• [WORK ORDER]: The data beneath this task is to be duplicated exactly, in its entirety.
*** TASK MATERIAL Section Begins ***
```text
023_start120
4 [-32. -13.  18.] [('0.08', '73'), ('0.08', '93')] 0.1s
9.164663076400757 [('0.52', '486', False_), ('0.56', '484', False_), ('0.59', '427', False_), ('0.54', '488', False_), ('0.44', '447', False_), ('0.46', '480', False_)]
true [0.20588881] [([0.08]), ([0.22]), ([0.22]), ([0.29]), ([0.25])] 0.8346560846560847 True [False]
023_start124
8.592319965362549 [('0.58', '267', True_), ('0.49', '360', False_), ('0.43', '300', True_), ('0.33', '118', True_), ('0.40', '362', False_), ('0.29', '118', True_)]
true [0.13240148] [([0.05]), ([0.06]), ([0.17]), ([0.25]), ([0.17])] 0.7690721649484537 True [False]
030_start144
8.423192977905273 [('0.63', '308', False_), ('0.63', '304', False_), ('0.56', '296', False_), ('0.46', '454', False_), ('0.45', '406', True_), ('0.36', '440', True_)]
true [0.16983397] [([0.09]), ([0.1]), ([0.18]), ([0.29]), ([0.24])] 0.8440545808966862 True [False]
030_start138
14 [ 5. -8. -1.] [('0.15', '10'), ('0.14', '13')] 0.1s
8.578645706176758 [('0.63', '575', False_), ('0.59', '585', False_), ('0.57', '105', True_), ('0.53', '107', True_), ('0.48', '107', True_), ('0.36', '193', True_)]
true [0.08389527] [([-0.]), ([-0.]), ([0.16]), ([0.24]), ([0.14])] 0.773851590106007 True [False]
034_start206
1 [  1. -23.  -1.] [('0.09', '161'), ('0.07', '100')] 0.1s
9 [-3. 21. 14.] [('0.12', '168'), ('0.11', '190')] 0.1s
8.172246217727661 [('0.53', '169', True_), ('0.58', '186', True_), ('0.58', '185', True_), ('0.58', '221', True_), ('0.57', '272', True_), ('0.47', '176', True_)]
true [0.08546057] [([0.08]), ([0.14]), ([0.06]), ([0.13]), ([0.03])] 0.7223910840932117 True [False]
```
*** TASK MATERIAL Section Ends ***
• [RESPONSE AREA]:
```text
023_start120
4 [-32. -13.  18.] [('0.08', '73'), ('0.08', '93')] 0.1s
9.164663076400757 [('0.52', '486', False_), ('0.56', '484', False_), ('0.59', '427', False_), ('0.54', '488', False_), ('0.44', '447', False_), ('0.46', '480', False_)]
true [0.20588881] [([0.08]), ([0.22]), ([0.22]), ([0.29]), ([0.25])] 0.8346560846560847 True [False]
023_start124
8.592319965362549 [('0.58', '267', True_), ('0.49', '360', False_), ('0.43', '300', True_), ('0.33', '118', True_), ('0.40', '362', False_), ('0.29', '118', True_)]
true [0.13240148] [([0.05]), ([0.06]), ([0.17]), ([0.25]), ([0.17])] 0.7690721649484537 True [False]
030_start144
8.423192977905273 [('0.63', '308', False_), ('0.63', '304', False_), ('0.56', '296', False_), ('0.46', '454', False_), ('0.45', '406', True_), ('0.36', '440', True_)]
true [0.16983397] [([0.09]), ([0.1]), ([0.18]), ([0.29]), ([0.24])] 0.8440545808966862 True [False]
030_start138
14 [ 5. -8. -1.] [('0.15', '10'), ('0.14', '13')] 0.1s
8.578645706176758 [('0.63', '575', False_), ('0.59', '585', False_), ('0.57', '105', True_), ('0.53', '107', True_), ('0.48', '107', True_), ('0.36', '193', True_)]
true [0.08389527] [([-0.]), ([-0.]), ([0.16]), ([0.24]), ([0.14])] 0.773851590106007 True [False]
034_start206
1 [  1. -23.  -1.] [('0.09', '161'), ('0.07', '100')] 0.1s
9 [-3. 21. 14.] [('0.12', '168'), ('0.11', '190')] 0.1s
8.172246217727661 [('0.53', '169', True_), ('0.58', '186', True_), ('0.58', '185', True_), ('0.58', '221', True_), ('0.57', '272', True_), ('0.47', '176', True_)]
true [0.08546057] [([0.08]), ([0.14]), ([0.06]), ([0.13]), ([0.03])] 0.7223910840932117 True [False]
```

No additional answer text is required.